Os Tribunais de Contas dos Estados que gastam mais com pessoal do que declaravam, segundo números do Tesouro Nacional, negam que haja alguma “contabilidade criativa”. Os TCEs do Rio, Minas, Goiás, Mato Grosso do Sul, Paraná, Rio Grande do Sul e Paraíba, além do Distrito Federal, dizem que os critérios de cálculo são amparados em estudos técnicos e resoluções dos colegiados, aplicados sobre números fornecidos pela própria administração estadual.
Mas, segundo especialistas, os tribunais criaram mecanismos de exceção dentro da classificação de despesas com pessoal que mascararam a real situação financeira dos governos. Um relatório técnico do Tribunal de Contas do Rio Grande do Sul emitido em 2001, por exemplo, determina a exclusão de gastos com terceirizados e pensionistas do cálculo de despesa com pessoal. A orientação contraria a própria Lei de Responsabilidade Fiscal (LRF), que coloca os dois dispêndios como parte da conta.
O Tesouro Nacional explicita a necessidade da inclusão desses gastos no Manual de Demonstrativos Fiscais (MDF), utilizado pelos Estados. “A despesa total com pessoal compreende o somatório dos gastos do Ente da Federação com ativos, inativos e pensionistas, deduzidos alguns itens exaustivamente explicitados pela própria LRF, não cabendo interpretações que extrapolem dispositivos legais”, diz o documento.
Com a brecha patrocinada pelo TCE-RS, o governo gaúcho diz comprometer 58,11% da receita corrente líquida (RCL) com pessoal, embora técnicos federais apontem que é 70,62%.
No Distrito Federal, uma decisão do Tribunal de Contas de 2013 permitiu a exclusão de pensionistas do cálculo. O colegiado já havia decidido, em maio de 2003, que os valores pagos aos funcionários que vendem um terço de suas férias não devem ser computados como despesa com pessoal. Em 2010, essa resolução foi estendida ao abono de permanência, um incremento no salário de aposentados que seguem ativos. Com isso, o Distrito Federal diz que 49,3% de sua receita corrente líquida está comprometida com pessoal, enquanto o Tesouro aponta que são 64,19%.
Receitas.
No Rio de Janeiro, o problema está na classificação das receitas que sustentam a Previdência. A lei prevê que os gastos com inativos financiados com recursos próprios do regime fiquem de fora do cálculo. Esses “recursos próprios” são sobretudo as contribuições previdenciárias recolhidas, mas o governo fluminense tem considerado também receitas de royalties de petróleo e até de saques de depósitos judiciais, elevando o abatimento.

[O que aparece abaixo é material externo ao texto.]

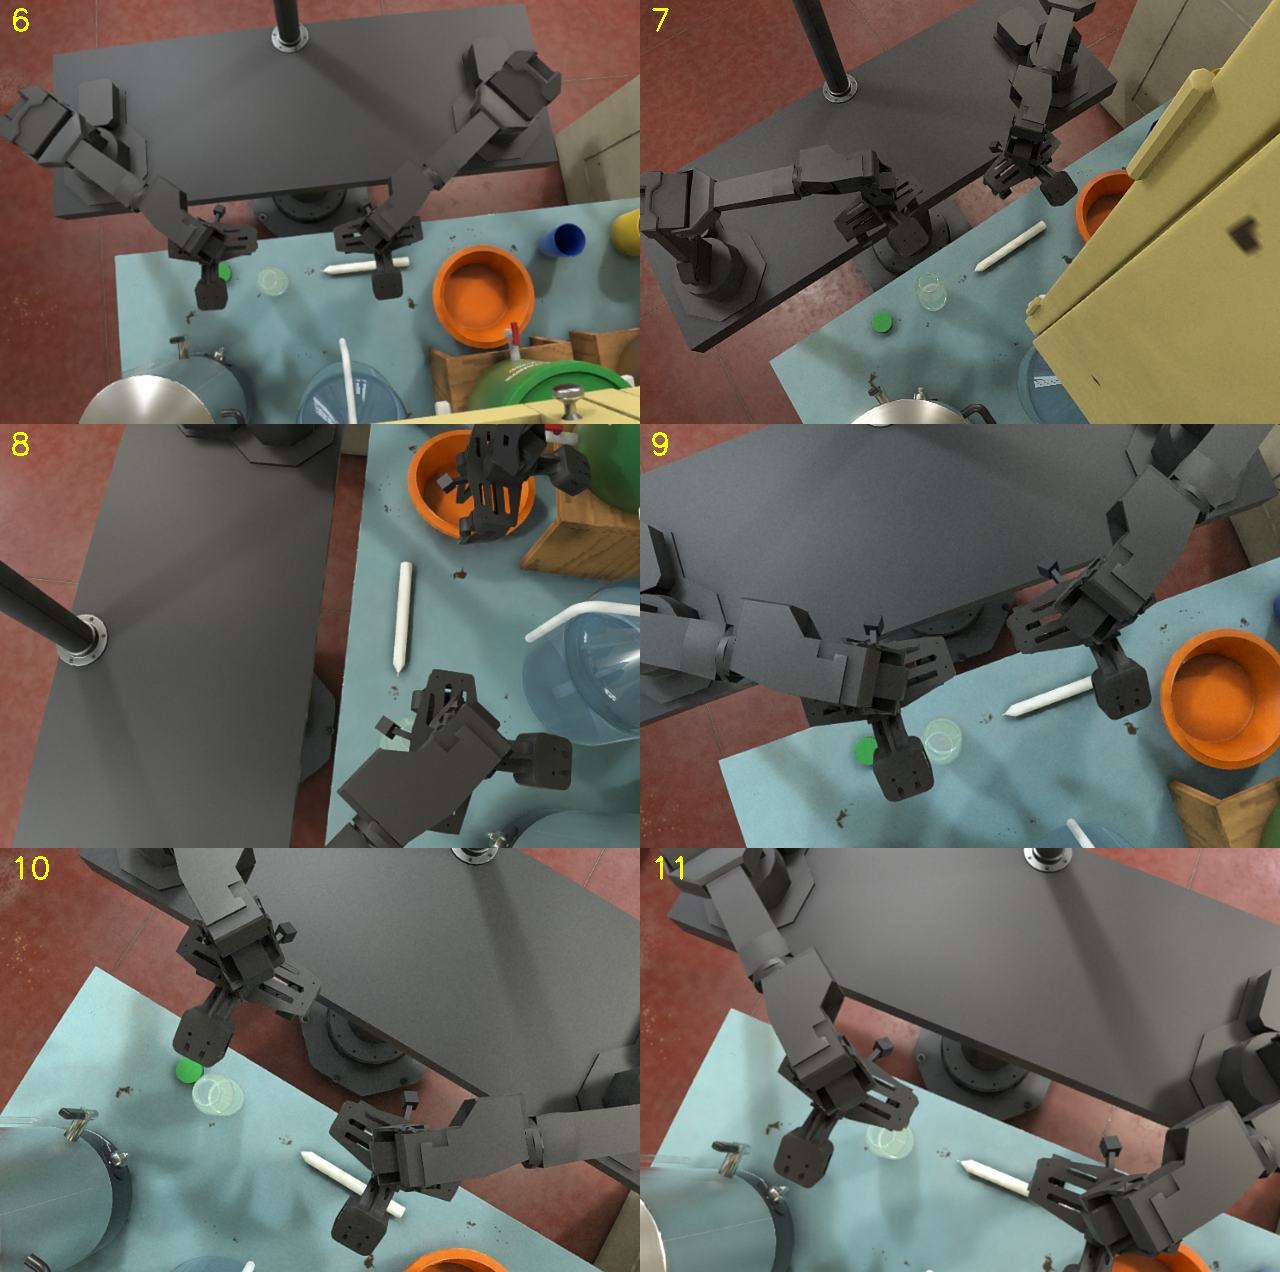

É por isso que o Rio diz que o déficit da Previdência estadual foi de R$ 542 milhões em 2015, enquanto o Tesouro detectou um rombo de R$ 10,8 bilhões. “Não tem sentido técnico algum. Essa composição (do boletim federal) não indica que foi recurso do Tesouro. O que o Tesouro pegou do sistema e colocou na Previdência foram R$ 500 milhões. O resto veio de royalties e depósitos judiciais”, diz o secretário estadual de Fazenda do Rio, Gustavo Barbosa.
A discrepância nos dados acaba refletindo na relação despesa com pessoal/RCL, que é de 41,77% segundo o Rio, contra 62,84% na avaliação do Tesouro. As contas de 2015 já foram aprovadas pelo TCE-RJ.
Um dos autores da Lei de Responsabilidade Fiscal, o economista José Roberto Afonso, pesquisador do Ibre/FGV e professor do Instituto Brasiliense de Direito Público (IDP), avalia que é preciso “qualificar melhor” o objeto do controle, ou seja, aprimorar a definição dos indicadores que são alvo da lei, como a despesa com pessoal. O governo tentou fazer isso no projeto de renegociação da dívida dos Estados, mas a iniciativa enfrentou forte resistência do Congresso e acabou sendo excluída do texto. Em resposta, a equipe econômica prometeu fazer uma revisão da LRF.
“Até poderia aperfeiçoar a LRF, mas antes é preciso aprovar outras duas leis. Primeiro, criar o Conselho de Gestão Fiscal, já previsto na LRF, mas cujo projeto dorme na Câmara há 16 anos. Segundo, aprovar uma nova Lei Geral de Orçamento e Contabilidade Pública”, diz Afonso. As informações são do jornal O Estado de S. Paulo.